When I got finished rambling, but before popping the question, I asked him, "well, what do you think?" He told me that the reason I "thought" I wanted to marry Jason was so that I could fill the void in my heart that was left from my father's death. He said that as long as he had known me that I had always been searching for a father-figure. He told me that I was dating someone older, because I needed a husband who could also "father" me.

My heart was crushed. It hurt so much to hear the person I had looked at as a father to tell me that I was lost and wandering child looking for a father in this world. The only time I have ever harbored unforgiveness in my heart was against Scott and Becky.

I contacted them once after this incident. I called Becky and asked her if Scott had told her about our talk. She said he told her everything and that she agreed with what he told me. I didn't try to fight them on it. I just took my shattered heart and went back to loving the Lord and continued on the path I had chosen. I don't remember if I invited them to the wedding. Really, I don't think I did.

A few years ago, God started working on the whole unforgiveness thing. PBR came and did a few powerful meetings at our old building in Rushville. I think this was when Dhimitry and Muriel were here. Around that time, either PBR or Jason had preached about unforgiveness and that you if you had unforgiveness in your heart to call that person right away and talk it out. I wanted so bad to show up on Scott and Becky's doorstep, but I just couldn't face them. That same year, I got a Christmas card. It was too late in the year to send them one, so I waited until the next year. Last year, I sent them a Christmas card and got one back. Just a week ago, I got a graduation invitation to Lauren's open house. I won't be able to go to her open house, but I would love to. We are moving next weekend (the same time as the open house). My motivation for getting everything moved as quickly as possible is that maybe, just maybe, I can stop by the open house and congratulate them.

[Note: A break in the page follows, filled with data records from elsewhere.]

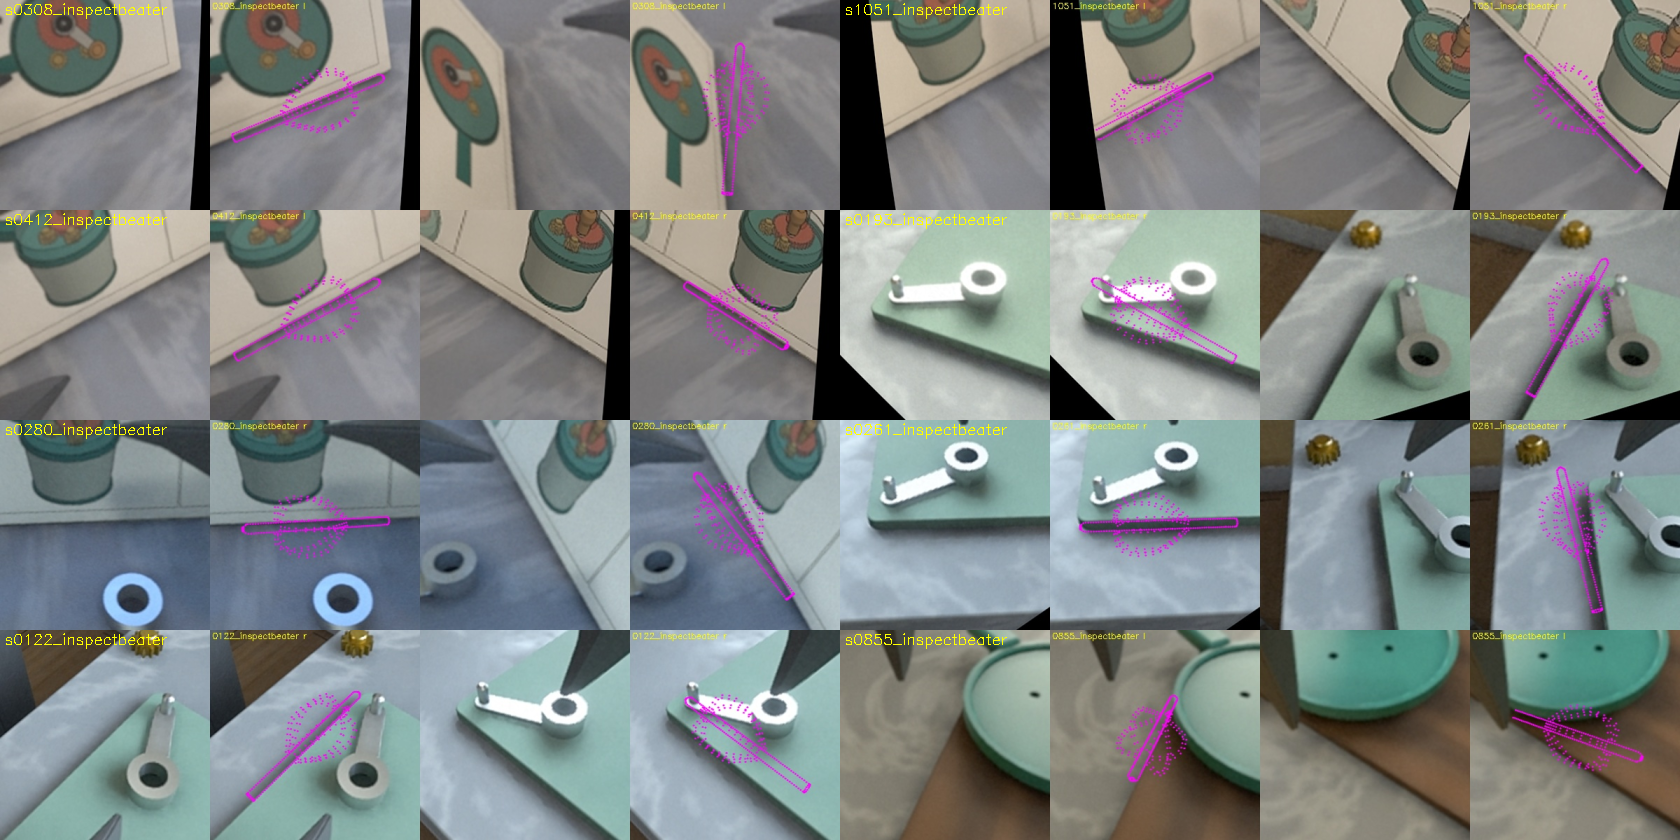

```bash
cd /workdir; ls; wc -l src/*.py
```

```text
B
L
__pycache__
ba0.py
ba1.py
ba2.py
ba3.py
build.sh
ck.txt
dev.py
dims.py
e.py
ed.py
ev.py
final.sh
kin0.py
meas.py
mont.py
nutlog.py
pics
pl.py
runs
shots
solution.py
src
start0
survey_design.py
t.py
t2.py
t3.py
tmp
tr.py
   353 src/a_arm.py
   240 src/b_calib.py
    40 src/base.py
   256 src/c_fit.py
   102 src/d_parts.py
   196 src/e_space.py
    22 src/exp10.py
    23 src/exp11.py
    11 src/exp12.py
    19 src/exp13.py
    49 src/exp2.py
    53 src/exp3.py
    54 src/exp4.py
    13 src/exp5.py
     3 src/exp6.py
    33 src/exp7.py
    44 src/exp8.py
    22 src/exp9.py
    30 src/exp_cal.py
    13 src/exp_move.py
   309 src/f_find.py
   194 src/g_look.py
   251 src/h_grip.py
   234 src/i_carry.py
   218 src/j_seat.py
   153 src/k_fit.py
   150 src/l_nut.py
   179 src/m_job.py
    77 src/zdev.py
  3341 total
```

I know that all this probably sounds really silly, but these people were my family. I never really fit in with my own family and these guys took me in. Becky taught me about different cultures. She allowed me to help her in the kitchen. Things that my own mom couldn't do or didn't have time for. Scott and Becky made me feel like I mattered and that spurred me on to become a better person. I haven't even touched on the principles they taught me.

I have been praying and crying out to God for the past two months that He will draw them to our church. They don't have to make our church their home, but I just want them to come and see that my husband is a great man who loves the Lord and his wife and son. I want them to be a part of my life again. I know that it can't be how it used to be, but I would love to just be able to call them friends again. God's working it out. I will be patient and not try to do things outside of his timing. I have forgiven Scott for what he said. Actually, what he did was probably not much different than what my own dad would have done had he been living...not in the same words, but he would have still told me Jason was too old.

Restoring and Rebuilding

I'm not really sure where to begin...so I'll start at the beginning...

Scott filled the gap in my heart where my father once was. He treated me the same as his son and daughter. Becky filled the gaps where my own mother fell short. Being a single mom, my mom was very busy working and didn't always have time (and definitely not the money) to take me shopping and do girly things. Becky took me to get my hair done, we went shopping, and did girly things. Jay and Lauren were like having a little brother and sister, except that they adored me and I adored them. They took me on vacation with them every year as the babysitter. My payment was the joy of going on an adventure. I loved vacations with them.

The last vacation that I took with Scott and Becky was spring of '98 or '99. I had been coming to CFC long enough to have had my heart set on a guy. On my last vacation, I told Becky that I had found the man I wanted to marry. I told her all about him and how he really loved the Lord and all kinds of stuff. She tried to warn me that someone so much older than me would never pay attention to me and that he was just plain too old. I kept the advice in my ear, but continued along the path I had chosen. I think it was later that same year that Jason and I had our first date. We both knew that there was no point in going on a first date unless we were going to get married.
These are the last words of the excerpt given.